Learning
This Research Section seeks to realise an understanding of multiple and interrelated processes of learning in Africa and their connectedness beyond the continent, with particular reference to—and relevance for—the cluster’s key concepts of multiplicity and relationality.
Our different but nonetheless related disciplinary perspectives will contribute to a joint understanding of the many roles that learning plays in the making of subjectivities, life-stages and gendered bodies, and the ways that these are framed through the unequal distribution of educational opportunities. We will also seek to analyse how learning itself is relationally constituted by — and at least partly co-constitutes — institutions, worldviews, communications, infrastructures, and transnational and transcontinental connections. Our understanding of learning goes beyond research approaches that limit their focus to formal educational settings such as schools or universities. Rather, we will address learning in a wider sense, encompassing all of the ways and processes in which knowledge and skills are transmitted, acquired and (re-)produced, regardless of institutional borders. We include private homes, schools, markets, media, streets, farms and international organisations in our considerations.
Spokesperson:
- Prof. Dr. Tony OKEREGBE
Member:
- Prof. Dr. Ayodele YUSUFF
Project 1
Regenerating Non-Formal Learning in Africa: Digitising Yorùbá Folktales for Animation and Value Education – A Pilot Study
Project Leaders:
Prof. Dr. Ayodele Yusuff.
Dr. Abisoye Eleshin.
Team Members:
Dr. Ganiyu Jimoh.
Dr. (Mrs.) Gbenusola Akinwale
Mr. Teniola Tonade.
Miss Anuoluwapo Adetomiwa.
Mrs. Adedoyinsola Eleshin.
Mr. Olabode Adedeji.
Summary of the Approved Project:
Folktales are fictional oral literature with cultural contents and characterisation, created to aid the learning and developmental processes of the child (Akporobaro 2001, Ajikobi 2007, Gomez 2016). As a form of informal learning, the folktale is crafted by sages, who are mostly women, as a communal verbal art which addresses such themes as humanity, discipline, religion, leadership, integrity and their importance, in a bid to maintain generations with strong morals and sustainable ways of life.
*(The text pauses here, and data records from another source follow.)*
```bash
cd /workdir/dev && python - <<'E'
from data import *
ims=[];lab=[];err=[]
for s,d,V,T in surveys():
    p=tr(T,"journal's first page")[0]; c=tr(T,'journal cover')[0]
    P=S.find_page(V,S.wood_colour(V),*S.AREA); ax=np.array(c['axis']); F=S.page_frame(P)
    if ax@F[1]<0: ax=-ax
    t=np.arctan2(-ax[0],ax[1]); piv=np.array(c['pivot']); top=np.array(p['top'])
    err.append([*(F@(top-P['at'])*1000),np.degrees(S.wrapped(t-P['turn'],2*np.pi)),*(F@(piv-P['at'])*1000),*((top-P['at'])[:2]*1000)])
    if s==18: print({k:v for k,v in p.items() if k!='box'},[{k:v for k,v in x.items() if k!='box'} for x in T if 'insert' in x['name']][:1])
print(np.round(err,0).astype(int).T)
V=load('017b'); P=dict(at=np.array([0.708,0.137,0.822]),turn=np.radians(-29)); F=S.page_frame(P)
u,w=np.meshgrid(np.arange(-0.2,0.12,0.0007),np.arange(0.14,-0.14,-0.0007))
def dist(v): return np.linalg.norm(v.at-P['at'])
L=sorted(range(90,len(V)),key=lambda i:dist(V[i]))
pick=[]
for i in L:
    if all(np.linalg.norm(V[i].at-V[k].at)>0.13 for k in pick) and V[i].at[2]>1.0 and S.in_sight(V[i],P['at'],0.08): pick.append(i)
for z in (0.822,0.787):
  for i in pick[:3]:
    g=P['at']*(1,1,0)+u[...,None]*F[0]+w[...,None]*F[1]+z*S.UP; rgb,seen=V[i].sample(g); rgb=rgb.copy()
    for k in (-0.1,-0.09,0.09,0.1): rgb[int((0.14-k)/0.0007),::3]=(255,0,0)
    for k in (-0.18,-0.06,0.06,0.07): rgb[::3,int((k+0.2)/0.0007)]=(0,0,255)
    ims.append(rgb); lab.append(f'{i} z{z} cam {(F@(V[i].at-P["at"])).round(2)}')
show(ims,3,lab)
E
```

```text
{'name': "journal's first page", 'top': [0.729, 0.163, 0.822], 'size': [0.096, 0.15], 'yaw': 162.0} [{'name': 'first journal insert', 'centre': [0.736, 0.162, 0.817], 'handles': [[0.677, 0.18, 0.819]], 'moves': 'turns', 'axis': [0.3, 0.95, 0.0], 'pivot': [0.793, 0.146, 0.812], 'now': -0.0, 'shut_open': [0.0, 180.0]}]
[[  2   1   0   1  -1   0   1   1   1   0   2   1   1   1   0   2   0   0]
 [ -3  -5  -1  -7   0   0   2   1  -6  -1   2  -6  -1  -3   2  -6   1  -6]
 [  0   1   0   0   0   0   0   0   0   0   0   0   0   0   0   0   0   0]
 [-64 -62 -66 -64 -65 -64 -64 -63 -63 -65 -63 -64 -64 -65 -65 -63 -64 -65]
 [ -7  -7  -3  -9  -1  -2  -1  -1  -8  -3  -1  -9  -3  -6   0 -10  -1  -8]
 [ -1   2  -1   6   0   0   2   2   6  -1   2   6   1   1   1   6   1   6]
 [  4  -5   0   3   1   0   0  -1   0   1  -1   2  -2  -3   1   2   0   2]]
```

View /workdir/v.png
However, folktales have not enjoyed sufficient interest in African societies in recent times (Alade, Folaranmi, & Odejobi 2015). This research, which aims to produce African contents, specifically Yorùbá, for children’s entertainment and moral learning, is an attempt to create an indigenous alternative to oriental and occidental animations using Yorùbá folktales.
This project is in two phases. The first phase involves the collection, documentation and analysis of the folktales of the Yoruba, a major ethnic nationality in Nigeria, in anticipation for the second phase. The second part involves scripting and creating animated contents as a model for children’s consumption in contemporary form to orientate children towards African realities by highlighting the cultural norms through digitised folktales.
The knowledge and learning outcomes of these folktales will remain part of the ways of life of children, growing up and assuming leadership positions. The first phase of this research will be carried out in this proposal for 18 months.
In addition, this research will contribute to restructuring African studies by moving the folktales away from the usual oral and anthologised forms that they have appeared on pages of books, to a more appealing, dramaturgical and modernised form.
This research will contribute to the Knowledge Laboratory by making the folktales readily available for future reference.